The sketch aired four years ago, but its satire feels almost tame in light of today’s local and farm-to-table fanaticism, which may have passed its “fresh by” date. Food critics are now crying foul over pretentious menus and morality-based dining, and even supporters of the movement are saying, “Enough already!”
Open a menu in a local- or sustainable-themed restaurant, and dish descriptions are so larded with geographical specifics, it’s hard to tell if you’re reading a bill of fare or a rural road map. To many food critics, that attention to detail has become a mask for a lack of talent in the kitchen.
“It feels particularly misleading when excessive earnestness is a cover for fatally unimaginative, formulaic food,” Corby Kummer wrote in Vanity Fair last spring. While he’s long been a supporter of ethical standards and transparent sourcing, Kummer stated in no uncertain terms that “Purity and moral superiority are not excuses for not knowing how to cook.”
Considerations of taste aside, some food scholars say the local movement, a key tenet of which rests on the number of miles from farm to table, is actually dangerous. In The Locavore’s Dilemma: in Praise of the 10,000-Mile Diet, University of Toronto professor Pierre Desrochers and his wife and co-author Hiroko Shimizu warn of the “significant environmental damage” the local food movement could create. At best, they say it’s a well-meaning marketing fad among privileged consumers. At worst, it’s a dangerous distraction from real issues of agricultural sustainability.
Locavores justifiably cite Big Ag’s irresponsible history alongside local food’s advantages, such as support for local and regional farmers, fresher and better-tasting food, preservation of local farmland and less packaging. But the dogma on any side of the argument can be tough to back up or refute with solid statistics. Even the USDA can’t draw conclusions about the movement’s economic impact or a definition of what really makes food “local.”
Adding fuel to the backlash are accusations of outright fraud. In “Farm to Fable,” San Diego Magazine writer Troy Johnson this summer documented several claims that local restaurants had lied about buying food from local farmers.
“The stories of restaurants deceiving their customers—or flat-out lying to them—have increased,” Johnson wrote. “Restaurants have learned that aligning themselves with local, organic, sustainable farms makes them seem to be all those things by association. It’s the old practice of greenwashing—co-opting an eco-friendly brand in order to ‘wash’ your own not-so-friendly brand.”

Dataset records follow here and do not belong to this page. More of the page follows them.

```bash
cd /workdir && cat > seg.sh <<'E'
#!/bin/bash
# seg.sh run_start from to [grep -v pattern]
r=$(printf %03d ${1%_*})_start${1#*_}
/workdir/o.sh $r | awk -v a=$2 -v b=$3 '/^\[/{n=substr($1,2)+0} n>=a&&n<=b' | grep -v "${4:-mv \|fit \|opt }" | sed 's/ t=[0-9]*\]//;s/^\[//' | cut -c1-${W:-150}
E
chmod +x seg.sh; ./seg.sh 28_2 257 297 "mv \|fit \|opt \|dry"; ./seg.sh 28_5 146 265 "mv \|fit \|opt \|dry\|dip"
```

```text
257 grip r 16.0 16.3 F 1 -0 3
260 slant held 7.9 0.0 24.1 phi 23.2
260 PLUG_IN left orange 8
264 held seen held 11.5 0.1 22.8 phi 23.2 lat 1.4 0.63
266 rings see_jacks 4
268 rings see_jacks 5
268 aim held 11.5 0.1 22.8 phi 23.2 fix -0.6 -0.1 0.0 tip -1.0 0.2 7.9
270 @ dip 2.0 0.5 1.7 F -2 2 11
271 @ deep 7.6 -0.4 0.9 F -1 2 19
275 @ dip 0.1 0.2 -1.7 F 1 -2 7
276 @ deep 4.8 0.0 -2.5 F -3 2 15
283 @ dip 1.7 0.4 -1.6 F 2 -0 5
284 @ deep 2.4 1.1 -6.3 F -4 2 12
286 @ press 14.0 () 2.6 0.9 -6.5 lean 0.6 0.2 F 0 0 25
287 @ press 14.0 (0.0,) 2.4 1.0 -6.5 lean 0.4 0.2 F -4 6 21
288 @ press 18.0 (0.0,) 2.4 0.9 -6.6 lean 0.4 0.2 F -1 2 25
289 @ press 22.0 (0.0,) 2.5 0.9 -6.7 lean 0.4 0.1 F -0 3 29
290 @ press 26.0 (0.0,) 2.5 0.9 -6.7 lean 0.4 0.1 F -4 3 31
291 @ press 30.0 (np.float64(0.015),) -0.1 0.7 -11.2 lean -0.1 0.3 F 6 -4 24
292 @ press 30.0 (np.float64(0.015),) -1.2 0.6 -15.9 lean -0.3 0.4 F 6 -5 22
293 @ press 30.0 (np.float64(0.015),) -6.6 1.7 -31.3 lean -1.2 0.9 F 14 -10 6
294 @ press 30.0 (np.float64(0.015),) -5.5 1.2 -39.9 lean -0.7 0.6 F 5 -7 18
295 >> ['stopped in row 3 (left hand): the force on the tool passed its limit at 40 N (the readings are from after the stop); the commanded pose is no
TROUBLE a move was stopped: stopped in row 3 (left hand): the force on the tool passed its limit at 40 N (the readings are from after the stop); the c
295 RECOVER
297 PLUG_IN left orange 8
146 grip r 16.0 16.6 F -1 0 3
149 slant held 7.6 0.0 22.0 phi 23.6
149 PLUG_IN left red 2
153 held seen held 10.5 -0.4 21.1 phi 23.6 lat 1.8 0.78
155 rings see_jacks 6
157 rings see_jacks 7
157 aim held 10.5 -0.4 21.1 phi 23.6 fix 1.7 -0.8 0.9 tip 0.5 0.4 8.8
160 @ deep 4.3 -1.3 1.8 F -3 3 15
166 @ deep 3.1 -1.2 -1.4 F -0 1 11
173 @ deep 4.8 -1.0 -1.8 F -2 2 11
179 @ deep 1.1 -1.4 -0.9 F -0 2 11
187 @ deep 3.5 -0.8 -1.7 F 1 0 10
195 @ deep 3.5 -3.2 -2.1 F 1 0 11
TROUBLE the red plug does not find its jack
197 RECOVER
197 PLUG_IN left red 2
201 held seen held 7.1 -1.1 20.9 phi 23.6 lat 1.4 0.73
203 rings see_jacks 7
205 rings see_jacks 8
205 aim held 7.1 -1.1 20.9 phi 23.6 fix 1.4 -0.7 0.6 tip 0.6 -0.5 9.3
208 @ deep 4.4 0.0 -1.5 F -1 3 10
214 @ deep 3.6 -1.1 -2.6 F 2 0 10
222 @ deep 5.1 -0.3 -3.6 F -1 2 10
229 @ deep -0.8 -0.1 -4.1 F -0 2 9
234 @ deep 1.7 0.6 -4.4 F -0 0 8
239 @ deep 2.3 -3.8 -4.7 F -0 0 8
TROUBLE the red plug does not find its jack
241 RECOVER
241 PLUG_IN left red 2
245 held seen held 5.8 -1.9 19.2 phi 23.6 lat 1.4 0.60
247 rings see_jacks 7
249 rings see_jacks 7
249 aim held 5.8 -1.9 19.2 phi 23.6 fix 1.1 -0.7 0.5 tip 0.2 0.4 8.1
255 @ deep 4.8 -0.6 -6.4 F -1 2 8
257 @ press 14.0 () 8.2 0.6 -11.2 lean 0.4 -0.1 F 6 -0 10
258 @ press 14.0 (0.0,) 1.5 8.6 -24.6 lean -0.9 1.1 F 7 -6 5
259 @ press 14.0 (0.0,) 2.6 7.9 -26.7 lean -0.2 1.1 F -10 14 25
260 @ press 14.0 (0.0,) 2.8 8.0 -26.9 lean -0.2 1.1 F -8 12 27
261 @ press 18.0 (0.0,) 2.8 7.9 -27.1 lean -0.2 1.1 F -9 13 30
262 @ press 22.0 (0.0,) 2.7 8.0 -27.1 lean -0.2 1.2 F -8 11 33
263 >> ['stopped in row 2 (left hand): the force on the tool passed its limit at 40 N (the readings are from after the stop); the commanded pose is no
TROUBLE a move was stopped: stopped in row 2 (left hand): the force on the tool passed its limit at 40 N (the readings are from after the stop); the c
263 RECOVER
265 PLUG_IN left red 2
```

At his Flora Bella farm in Three Rivers, Calif., James Birch’s organic produce is so in demand, he says 80% of it is presold to top West Coast restaurants. Listing his arugula or rapini on a menu confers sophistication, quality, and insider access.
Sometimes restaurants make honest mistakes, Birch says, when a lack of supply precedes an eatery’s ability to keep up with menu reprinting. But he also says his produce is listed on some menus even though the restaurant isn’t a customer of Flora Bella or his distributor. In those cases, Birch throws up his hands.
‘What’s a farmer supposed to do?” he asks. “Go knock on the door? Call them up and say, ‘Hey, man, take my name off your menu?’ I’m not going to chase them down.”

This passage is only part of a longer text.